Emily Wright

Emily Wright | Dance, Movement Education, Community Dance

Educational Background/Training

  • BFA in Dance, Belhaven University
  • MFA in Performance and Choreography, Arizona State University
  • PhD in Dance Studies, Texas Woman’s University

About the Artist/Ensemble

Emily Wright is a dancer, movement educator, and author with a passion for the transformative power of dance. An experience teacher of dance for all ages and a scholar with numerous publications, Emily is available for workshops, master classes, lectures, writing, commissions, and consultation.

Emily began her training at Dancers’ Studio in Knoxville, Tennessee, in German expressionist and Graham-based modern techniques under the direction of Irena Linn. She received her BFA in Dance from Belhaven University (2002), an MFA in Performance and Choreography from Arizona State University (2007), and a PhD in Dance Studies from Texas Woman’s University (2016).

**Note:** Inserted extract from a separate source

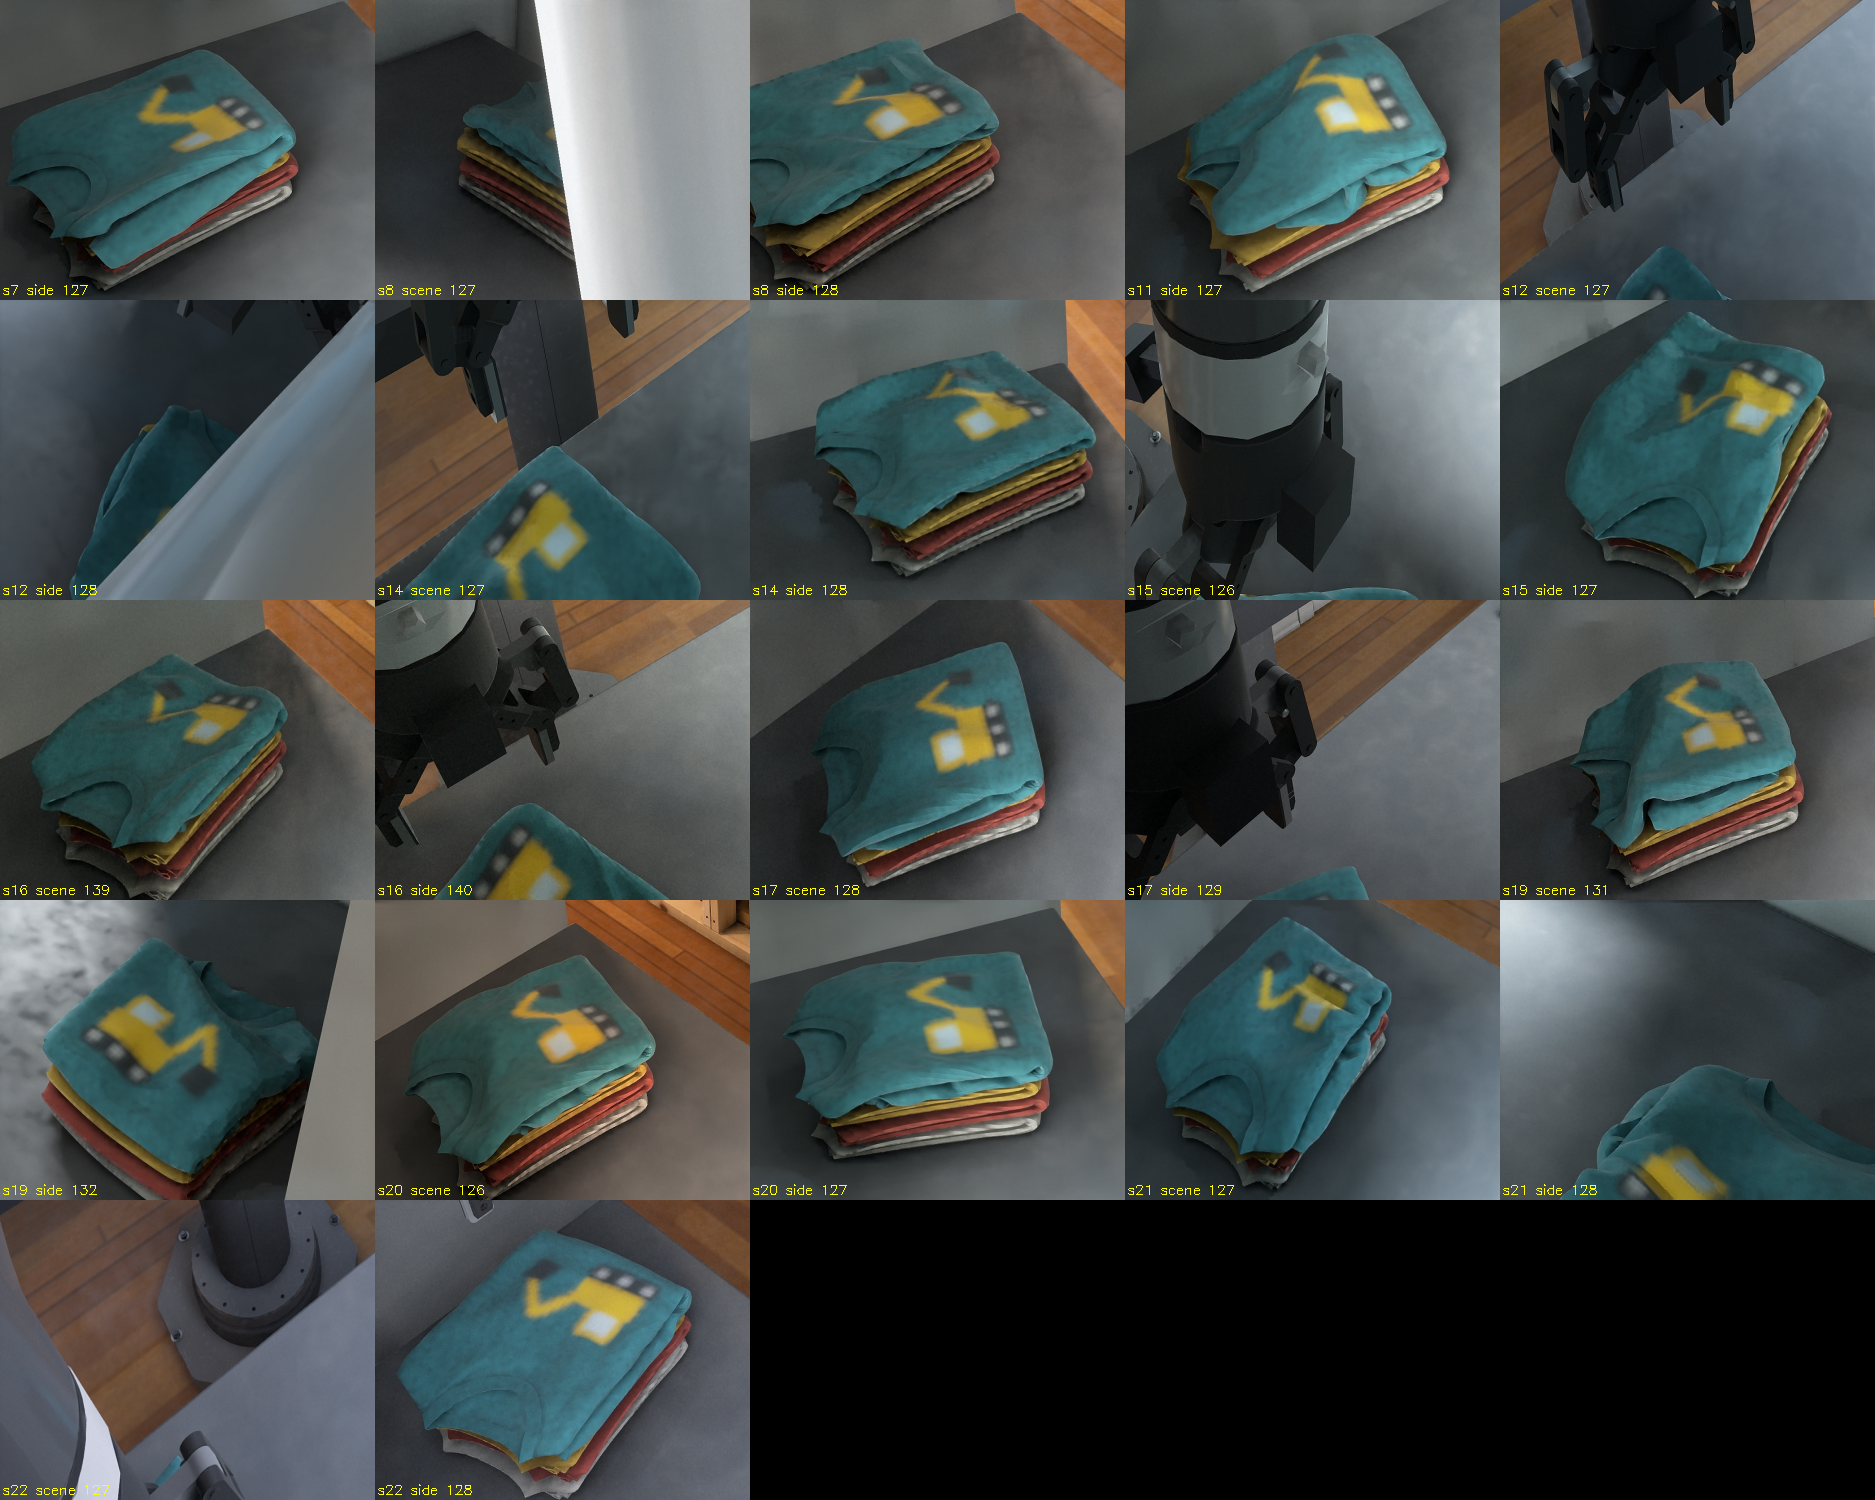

Emily’s teaching specializations include modern dance technique, contact improvisation, intergenerational community dance, experiential anatomy, dance history, and embodied writing. As a socially-engaged artist, a key part of Emily’s work is developing collaborative environments in which all voices, bodies, and experiences are valued and seen. She has developed interdisciplinary courses for arts-based community engagements, planned state-wide conferences that bring together multiple community partners in the arts, and created choreography that partners pre-professional dancers with community members ages 5-65.

Educational Program Description

Workshops and residencies are tailored to the needs of the participants.

Sample Residency: Dancing Maps. In this residency, participants develop eco-somatic empathy – an embodied awareness of their connection to and interdependence with their environment – through a movement-based exploration of the ecological and geographical features of their bioregion. On the first day, participants learn how to orient to their environment through their senses while gathering information about the world around them through the assembly of words, images, sights, sounds, scents, and tactile feedback. On days two and three, participants learn how to construct movement scores that enable them to develop an individual movement vocabulary that reflects their perception of their bioregion. On days four and five, participants learn how to refine their individual vocabularies and develop group movement scores that reflect the collaborative creativity of the group.